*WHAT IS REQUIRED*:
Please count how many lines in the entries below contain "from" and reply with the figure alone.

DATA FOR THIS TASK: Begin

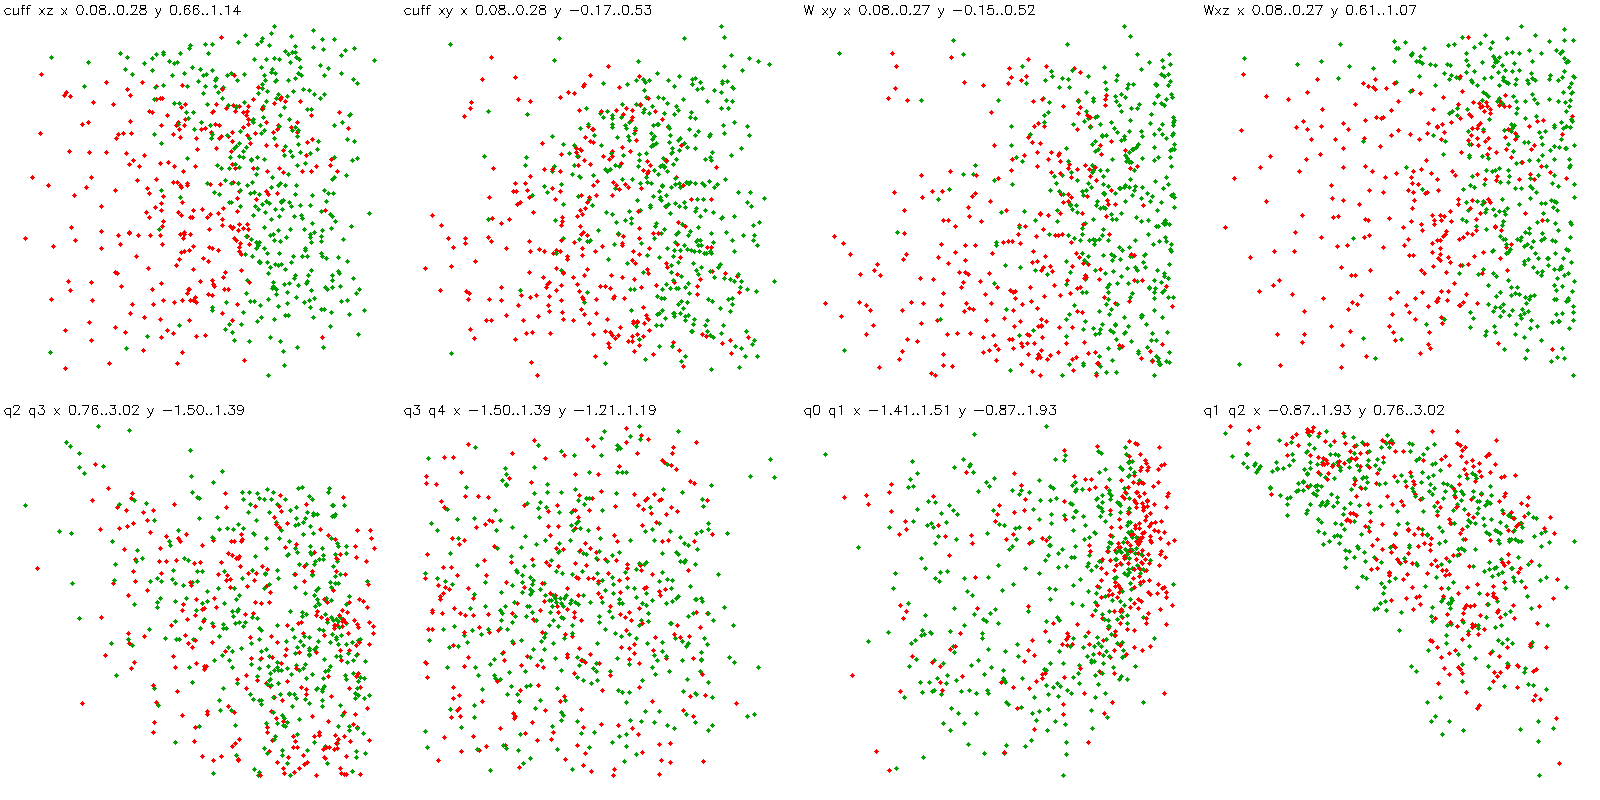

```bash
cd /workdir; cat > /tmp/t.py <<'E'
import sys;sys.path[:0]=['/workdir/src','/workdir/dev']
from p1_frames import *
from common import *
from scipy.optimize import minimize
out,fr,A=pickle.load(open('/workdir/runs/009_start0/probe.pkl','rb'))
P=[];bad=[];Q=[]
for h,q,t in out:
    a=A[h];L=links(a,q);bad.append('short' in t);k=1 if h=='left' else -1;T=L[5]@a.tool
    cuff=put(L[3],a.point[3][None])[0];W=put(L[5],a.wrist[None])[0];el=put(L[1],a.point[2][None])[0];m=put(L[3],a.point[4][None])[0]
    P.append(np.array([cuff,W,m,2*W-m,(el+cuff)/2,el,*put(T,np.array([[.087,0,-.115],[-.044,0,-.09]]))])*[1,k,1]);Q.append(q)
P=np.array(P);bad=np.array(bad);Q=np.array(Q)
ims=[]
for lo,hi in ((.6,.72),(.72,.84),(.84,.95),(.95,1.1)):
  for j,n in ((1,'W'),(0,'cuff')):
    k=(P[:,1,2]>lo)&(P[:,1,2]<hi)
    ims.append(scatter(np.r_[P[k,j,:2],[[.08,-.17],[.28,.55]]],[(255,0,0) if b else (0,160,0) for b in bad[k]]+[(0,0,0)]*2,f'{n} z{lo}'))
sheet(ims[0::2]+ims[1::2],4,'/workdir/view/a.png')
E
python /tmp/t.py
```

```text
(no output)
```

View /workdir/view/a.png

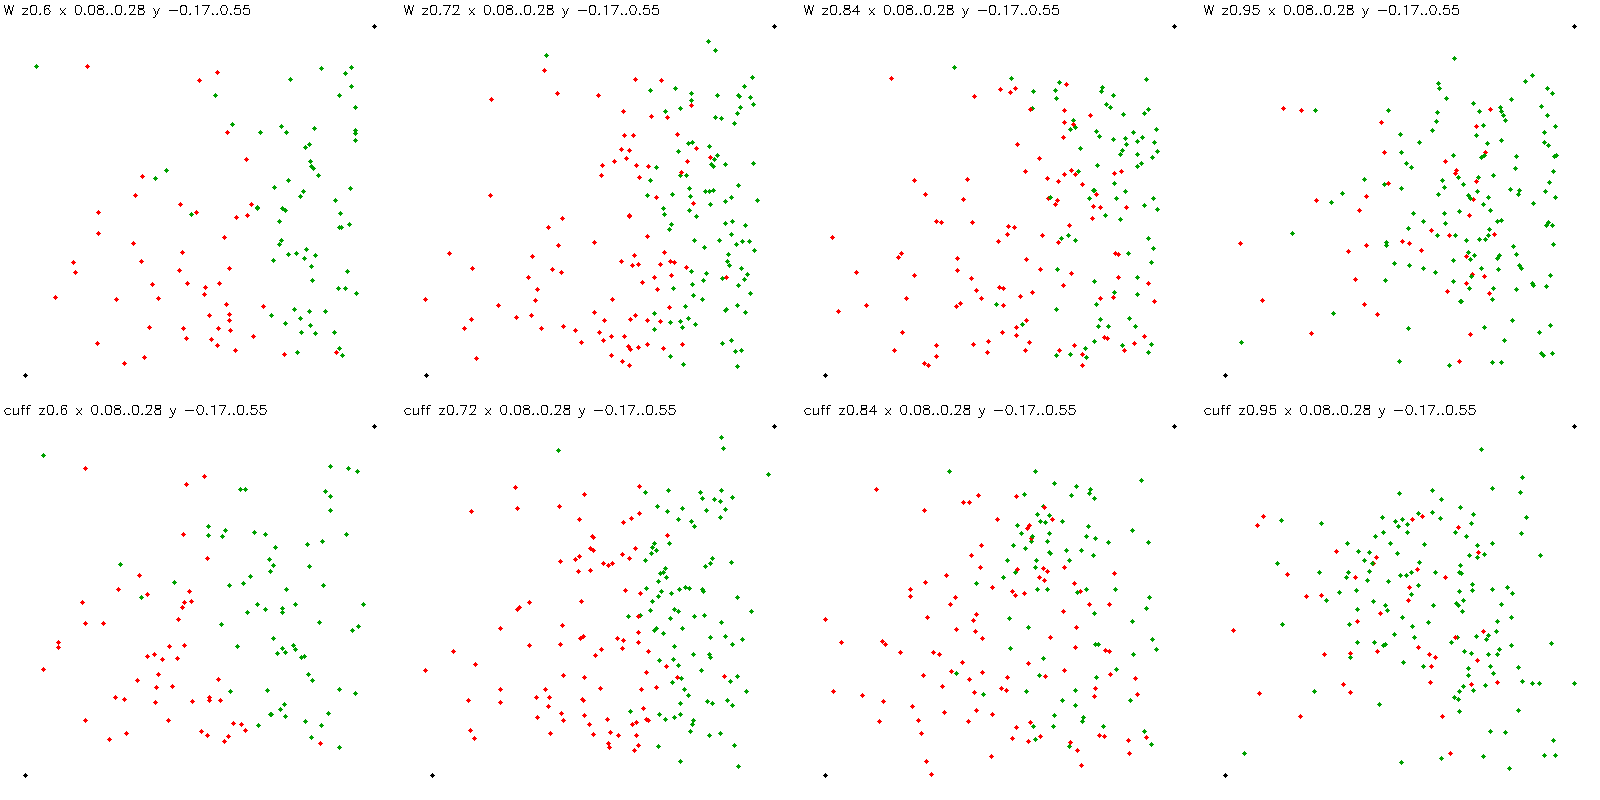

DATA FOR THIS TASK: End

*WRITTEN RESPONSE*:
3